Ей хотелось плакать. Бедный, бедный Георгос...
– Но твоя мать любит тебя, – возразила она. – Правда.
Он медленно кивнул.
– Да, думаю, что так... сейчас. Я значительно вырос в ее глазах с тех пор, как женился на тебе. Но в мои детские годы ей явно было трудно смотреть на меня и не... вспоминать.
Смею сказать, я не слишком помогал делу, во всем пойдя по стопам отца. Я даже совершил смертный грех, полюбив секс не меньше, чем он. Это явилось последней каплей!
И только когда я стал взрослым мужчиной и отец мне все объяснил, я перестал винить мать за ее отношение ко мне. Но я винил ее за другое: она вынудила своего мужа повсюду искать то, что он мог получать дома. Признаю, он не был святым. Он, конечно, делал ошибки, не самой малой из которых стало его обращение с Леонндасом.
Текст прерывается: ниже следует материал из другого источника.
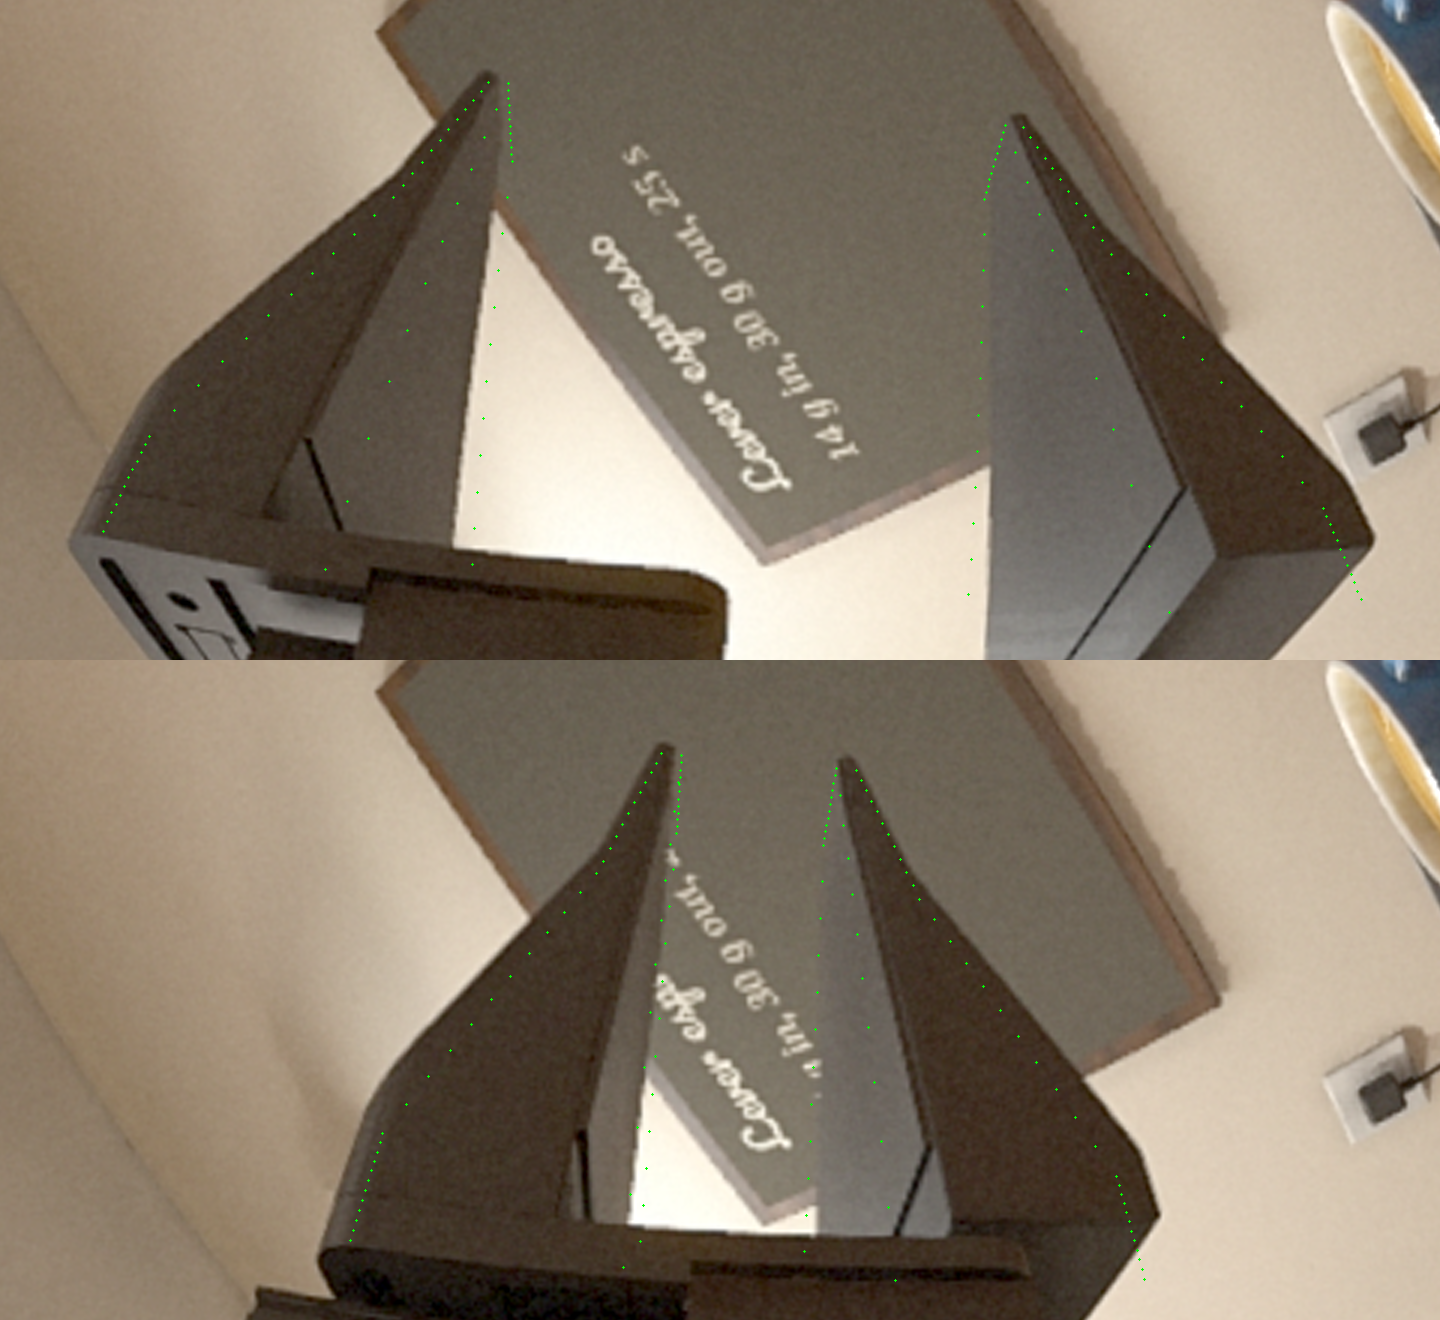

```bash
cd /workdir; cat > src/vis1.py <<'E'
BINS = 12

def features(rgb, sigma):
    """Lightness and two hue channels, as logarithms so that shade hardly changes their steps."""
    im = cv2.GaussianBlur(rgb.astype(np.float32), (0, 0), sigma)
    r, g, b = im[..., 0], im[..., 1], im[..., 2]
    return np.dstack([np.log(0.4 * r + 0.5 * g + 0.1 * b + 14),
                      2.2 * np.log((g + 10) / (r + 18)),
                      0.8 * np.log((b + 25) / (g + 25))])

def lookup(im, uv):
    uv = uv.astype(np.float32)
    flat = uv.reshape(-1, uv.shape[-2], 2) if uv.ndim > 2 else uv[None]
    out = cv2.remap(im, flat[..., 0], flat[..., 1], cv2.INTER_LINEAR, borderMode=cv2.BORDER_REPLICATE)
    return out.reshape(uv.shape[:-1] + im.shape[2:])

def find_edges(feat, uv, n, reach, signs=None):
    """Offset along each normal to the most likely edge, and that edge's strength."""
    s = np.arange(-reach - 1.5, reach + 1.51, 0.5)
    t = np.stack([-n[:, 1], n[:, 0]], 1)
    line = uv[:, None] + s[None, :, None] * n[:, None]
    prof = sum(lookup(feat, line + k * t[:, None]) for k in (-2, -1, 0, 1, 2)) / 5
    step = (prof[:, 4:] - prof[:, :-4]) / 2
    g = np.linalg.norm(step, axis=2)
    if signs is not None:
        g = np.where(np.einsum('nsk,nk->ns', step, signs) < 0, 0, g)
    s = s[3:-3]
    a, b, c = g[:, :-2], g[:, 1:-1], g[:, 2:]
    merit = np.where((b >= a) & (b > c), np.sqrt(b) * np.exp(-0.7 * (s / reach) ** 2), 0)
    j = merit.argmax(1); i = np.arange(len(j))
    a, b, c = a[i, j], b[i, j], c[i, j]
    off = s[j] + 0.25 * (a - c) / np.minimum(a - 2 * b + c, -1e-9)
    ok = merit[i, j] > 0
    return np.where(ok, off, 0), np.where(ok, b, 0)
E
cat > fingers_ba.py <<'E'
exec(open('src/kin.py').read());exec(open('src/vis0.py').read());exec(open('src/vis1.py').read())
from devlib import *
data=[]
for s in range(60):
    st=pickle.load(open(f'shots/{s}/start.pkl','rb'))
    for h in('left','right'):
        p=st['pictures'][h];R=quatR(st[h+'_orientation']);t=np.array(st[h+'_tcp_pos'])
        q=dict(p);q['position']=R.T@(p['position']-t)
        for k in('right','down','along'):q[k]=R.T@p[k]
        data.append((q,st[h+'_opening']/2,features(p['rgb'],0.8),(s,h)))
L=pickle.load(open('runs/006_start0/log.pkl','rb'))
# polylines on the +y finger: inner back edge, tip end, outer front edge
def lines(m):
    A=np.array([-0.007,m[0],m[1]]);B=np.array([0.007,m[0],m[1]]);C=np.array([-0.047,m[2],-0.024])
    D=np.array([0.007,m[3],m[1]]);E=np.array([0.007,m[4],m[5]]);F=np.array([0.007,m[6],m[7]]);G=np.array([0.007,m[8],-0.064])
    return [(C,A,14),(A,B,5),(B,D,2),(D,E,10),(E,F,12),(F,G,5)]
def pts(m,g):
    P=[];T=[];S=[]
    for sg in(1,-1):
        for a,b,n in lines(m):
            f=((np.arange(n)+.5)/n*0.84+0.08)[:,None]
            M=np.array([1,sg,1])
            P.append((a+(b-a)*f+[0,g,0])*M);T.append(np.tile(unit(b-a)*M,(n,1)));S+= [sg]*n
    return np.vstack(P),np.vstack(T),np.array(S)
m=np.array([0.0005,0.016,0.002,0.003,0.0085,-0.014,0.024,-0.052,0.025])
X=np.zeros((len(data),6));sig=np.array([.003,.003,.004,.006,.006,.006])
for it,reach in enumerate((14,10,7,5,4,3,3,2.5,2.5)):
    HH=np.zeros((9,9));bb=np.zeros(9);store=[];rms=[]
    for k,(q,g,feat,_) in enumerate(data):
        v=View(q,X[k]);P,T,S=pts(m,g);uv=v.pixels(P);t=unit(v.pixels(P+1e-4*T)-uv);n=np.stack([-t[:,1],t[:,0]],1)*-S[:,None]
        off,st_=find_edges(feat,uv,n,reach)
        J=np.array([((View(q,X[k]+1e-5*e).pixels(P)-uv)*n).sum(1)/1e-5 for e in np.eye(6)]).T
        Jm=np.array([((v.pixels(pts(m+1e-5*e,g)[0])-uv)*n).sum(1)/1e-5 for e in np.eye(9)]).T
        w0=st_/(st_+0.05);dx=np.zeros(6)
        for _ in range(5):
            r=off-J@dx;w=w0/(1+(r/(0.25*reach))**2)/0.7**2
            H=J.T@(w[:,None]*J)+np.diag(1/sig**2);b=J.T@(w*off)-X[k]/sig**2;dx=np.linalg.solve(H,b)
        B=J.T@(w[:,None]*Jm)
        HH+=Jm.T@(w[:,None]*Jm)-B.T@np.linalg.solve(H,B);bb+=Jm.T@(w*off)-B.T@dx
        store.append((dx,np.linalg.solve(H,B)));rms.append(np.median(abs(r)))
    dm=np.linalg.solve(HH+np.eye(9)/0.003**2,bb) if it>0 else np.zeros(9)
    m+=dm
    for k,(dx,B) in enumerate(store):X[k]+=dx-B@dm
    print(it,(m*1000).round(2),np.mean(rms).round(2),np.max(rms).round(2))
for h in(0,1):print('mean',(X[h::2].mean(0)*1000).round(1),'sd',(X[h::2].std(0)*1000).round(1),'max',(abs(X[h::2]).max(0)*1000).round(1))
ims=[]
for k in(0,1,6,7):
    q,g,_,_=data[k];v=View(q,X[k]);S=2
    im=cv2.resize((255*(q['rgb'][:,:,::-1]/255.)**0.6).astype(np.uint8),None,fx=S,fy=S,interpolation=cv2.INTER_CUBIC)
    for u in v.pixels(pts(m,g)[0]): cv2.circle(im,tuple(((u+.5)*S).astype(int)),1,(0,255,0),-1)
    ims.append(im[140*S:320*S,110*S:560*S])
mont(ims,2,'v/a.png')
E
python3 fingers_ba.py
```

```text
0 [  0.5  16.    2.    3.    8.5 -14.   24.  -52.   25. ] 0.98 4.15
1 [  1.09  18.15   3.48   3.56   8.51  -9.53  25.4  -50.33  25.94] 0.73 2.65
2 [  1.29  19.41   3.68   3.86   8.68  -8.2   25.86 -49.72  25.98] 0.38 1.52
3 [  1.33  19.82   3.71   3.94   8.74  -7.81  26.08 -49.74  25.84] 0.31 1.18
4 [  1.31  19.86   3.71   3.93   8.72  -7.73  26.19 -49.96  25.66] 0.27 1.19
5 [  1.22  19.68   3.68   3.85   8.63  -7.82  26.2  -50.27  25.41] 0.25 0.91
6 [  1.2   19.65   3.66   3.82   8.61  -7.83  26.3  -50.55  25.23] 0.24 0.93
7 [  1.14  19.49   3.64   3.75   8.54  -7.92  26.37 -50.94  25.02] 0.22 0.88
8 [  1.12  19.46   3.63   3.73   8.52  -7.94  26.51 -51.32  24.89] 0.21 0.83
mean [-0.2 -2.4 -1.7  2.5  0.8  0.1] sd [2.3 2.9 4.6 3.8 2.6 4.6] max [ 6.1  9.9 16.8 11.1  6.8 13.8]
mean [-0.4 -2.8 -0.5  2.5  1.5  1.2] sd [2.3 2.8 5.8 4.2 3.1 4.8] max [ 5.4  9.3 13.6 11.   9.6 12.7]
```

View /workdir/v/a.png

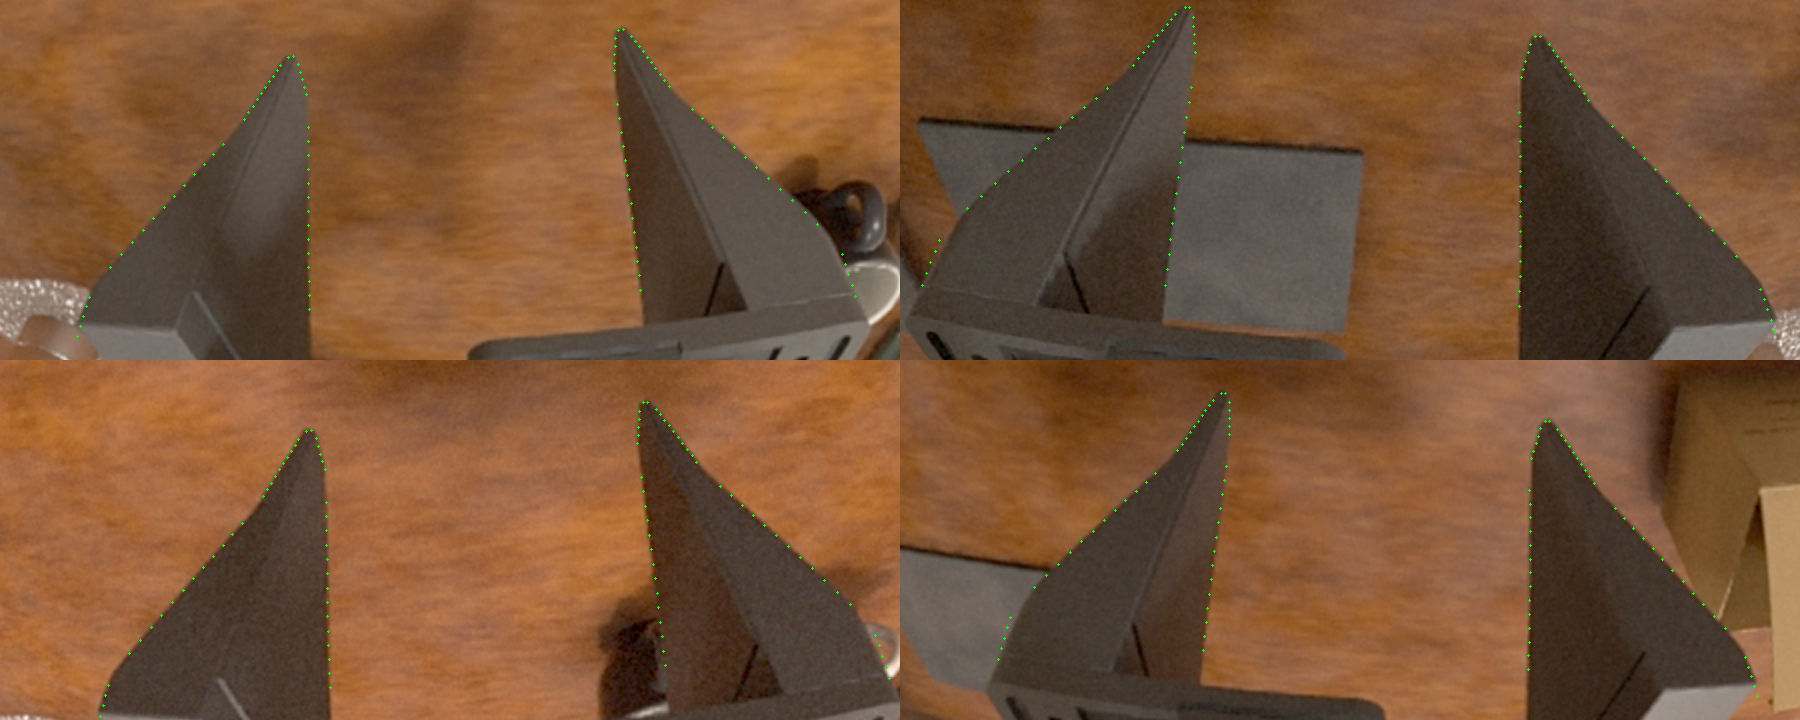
Как человек старой закалки, он не понимал его чувствительного и немного женственного характера, нещадно им командовал и помыкал, думая, что делает из мальчика мужчину.
Георгос покачал головой.
– Должен признаться, что Леонидас разочаровал и меня. Сколько раз мне приходилось вступаться за него в школе! Отец не мог понять, почему Леонидас не давал сдачи, почему с синяками под глазом вечно ходил я, а не мой старший брат. Когда Леонидас захотел учиться балету, отец отдал его в школу бокса. Когда он решил заняться живописью, его стали пичкать уроками ведения бизнеса.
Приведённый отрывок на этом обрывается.